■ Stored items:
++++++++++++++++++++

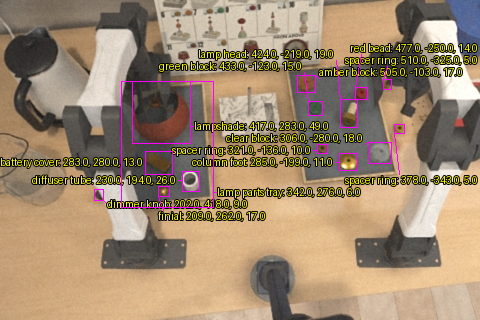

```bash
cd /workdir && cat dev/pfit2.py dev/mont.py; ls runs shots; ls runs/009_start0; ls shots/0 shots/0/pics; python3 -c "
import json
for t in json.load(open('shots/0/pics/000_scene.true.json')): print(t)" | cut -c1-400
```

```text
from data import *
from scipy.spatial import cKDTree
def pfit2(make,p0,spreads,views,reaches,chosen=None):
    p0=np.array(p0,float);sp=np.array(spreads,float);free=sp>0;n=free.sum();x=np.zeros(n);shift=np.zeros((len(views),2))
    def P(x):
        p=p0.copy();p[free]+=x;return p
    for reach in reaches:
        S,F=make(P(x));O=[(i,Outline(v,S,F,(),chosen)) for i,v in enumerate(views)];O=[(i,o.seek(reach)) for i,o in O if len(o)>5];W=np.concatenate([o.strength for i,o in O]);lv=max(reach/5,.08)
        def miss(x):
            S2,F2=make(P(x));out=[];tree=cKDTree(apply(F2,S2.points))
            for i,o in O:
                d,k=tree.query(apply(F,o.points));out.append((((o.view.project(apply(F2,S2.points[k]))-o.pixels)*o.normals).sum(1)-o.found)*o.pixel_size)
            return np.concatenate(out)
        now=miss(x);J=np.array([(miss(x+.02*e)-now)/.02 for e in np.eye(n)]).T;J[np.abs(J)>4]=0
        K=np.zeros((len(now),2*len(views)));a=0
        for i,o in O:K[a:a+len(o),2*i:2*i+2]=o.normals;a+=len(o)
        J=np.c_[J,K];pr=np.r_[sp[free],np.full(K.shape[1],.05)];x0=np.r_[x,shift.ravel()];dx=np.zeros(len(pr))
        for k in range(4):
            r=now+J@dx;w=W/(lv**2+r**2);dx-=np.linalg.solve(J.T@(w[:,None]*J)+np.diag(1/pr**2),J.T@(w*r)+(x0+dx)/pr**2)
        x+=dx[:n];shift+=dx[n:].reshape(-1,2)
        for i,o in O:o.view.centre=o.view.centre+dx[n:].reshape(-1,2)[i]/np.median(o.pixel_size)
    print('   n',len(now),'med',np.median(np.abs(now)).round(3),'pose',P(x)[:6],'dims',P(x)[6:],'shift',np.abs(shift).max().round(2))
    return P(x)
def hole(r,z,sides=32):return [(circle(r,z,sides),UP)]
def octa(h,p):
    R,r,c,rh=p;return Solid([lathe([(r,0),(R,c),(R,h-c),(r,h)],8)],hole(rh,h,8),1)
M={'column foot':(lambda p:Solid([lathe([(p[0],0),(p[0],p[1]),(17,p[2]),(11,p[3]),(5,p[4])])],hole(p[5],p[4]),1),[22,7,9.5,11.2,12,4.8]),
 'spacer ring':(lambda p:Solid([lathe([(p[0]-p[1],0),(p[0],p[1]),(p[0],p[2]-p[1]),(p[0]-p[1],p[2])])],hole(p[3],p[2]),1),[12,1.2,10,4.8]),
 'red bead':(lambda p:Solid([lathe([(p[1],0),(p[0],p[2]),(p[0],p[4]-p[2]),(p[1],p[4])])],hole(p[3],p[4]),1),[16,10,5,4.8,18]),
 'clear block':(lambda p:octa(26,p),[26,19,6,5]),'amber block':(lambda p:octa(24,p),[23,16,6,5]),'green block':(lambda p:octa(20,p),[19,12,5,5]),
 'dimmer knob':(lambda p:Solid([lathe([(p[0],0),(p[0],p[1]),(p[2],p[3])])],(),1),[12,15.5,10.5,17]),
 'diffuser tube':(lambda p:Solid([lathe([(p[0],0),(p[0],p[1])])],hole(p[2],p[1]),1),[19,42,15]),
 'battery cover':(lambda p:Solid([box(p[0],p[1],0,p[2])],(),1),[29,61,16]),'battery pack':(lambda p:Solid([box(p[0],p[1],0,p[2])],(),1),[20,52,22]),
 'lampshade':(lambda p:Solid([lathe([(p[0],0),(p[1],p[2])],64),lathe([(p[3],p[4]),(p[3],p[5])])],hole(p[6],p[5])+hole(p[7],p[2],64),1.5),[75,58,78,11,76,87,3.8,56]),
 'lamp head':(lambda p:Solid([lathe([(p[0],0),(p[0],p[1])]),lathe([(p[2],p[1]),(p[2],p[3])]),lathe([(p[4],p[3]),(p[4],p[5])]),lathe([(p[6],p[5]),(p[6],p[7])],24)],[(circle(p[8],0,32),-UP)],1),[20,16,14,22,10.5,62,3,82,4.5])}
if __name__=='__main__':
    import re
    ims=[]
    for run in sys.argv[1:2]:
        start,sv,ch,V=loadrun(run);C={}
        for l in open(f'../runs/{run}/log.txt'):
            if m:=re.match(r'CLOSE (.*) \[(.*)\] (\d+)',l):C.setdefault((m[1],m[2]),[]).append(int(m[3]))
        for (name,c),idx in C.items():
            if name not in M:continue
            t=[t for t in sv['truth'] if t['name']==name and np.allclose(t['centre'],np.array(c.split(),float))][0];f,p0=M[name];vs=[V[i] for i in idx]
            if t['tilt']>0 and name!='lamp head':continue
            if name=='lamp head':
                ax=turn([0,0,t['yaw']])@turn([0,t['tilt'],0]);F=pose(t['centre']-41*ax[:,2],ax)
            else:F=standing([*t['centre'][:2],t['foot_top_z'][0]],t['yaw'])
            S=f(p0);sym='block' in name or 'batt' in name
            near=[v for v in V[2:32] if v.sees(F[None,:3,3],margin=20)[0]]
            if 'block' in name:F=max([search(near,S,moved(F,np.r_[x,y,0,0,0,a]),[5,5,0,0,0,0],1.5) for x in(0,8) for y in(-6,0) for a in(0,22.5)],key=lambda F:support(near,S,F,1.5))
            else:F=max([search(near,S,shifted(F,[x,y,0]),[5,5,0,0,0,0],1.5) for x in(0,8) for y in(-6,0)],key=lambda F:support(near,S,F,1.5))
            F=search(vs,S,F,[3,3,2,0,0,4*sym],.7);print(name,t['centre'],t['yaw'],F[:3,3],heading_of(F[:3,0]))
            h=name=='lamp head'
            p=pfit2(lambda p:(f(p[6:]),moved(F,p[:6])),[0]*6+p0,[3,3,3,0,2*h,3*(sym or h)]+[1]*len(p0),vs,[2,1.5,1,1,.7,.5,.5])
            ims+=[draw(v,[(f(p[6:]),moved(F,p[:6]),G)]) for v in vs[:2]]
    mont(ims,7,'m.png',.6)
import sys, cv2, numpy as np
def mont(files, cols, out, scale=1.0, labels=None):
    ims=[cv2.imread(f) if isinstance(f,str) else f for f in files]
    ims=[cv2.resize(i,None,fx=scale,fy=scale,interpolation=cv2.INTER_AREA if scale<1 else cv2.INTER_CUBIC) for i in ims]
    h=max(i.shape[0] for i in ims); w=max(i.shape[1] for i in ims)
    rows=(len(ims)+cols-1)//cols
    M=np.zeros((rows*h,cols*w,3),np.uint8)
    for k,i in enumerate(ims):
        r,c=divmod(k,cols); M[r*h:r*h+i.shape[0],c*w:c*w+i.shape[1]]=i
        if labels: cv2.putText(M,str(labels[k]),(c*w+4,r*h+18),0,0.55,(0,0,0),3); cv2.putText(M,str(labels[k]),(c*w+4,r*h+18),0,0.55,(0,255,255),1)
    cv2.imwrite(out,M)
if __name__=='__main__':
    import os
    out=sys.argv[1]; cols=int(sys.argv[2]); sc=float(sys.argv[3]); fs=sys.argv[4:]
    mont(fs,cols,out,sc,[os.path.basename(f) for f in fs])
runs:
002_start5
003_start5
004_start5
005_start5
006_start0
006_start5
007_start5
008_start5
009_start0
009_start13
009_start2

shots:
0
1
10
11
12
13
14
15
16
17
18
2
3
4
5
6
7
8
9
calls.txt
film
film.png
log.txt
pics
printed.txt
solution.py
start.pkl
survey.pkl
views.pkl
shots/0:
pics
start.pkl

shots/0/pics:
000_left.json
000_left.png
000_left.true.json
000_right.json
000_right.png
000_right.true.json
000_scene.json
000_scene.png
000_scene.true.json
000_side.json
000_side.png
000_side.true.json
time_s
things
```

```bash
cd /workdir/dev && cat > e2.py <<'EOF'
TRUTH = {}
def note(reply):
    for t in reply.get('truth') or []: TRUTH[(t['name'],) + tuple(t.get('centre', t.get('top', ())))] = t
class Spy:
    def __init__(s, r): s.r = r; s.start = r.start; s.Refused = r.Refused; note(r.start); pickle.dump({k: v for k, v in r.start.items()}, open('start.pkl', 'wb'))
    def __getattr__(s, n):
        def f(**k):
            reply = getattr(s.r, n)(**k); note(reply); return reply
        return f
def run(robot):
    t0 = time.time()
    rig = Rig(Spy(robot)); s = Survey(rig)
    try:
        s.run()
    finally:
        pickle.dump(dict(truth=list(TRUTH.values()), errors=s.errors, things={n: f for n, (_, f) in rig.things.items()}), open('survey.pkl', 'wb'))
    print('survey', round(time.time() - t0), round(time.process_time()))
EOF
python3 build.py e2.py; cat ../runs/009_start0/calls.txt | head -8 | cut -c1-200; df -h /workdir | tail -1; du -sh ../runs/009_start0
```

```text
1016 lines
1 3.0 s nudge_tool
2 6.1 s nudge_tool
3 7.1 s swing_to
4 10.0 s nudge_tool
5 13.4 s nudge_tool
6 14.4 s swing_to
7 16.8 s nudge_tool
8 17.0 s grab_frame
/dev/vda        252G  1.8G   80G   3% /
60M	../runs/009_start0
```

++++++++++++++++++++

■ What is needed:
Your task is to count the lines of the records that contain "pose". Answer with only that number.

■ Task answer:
2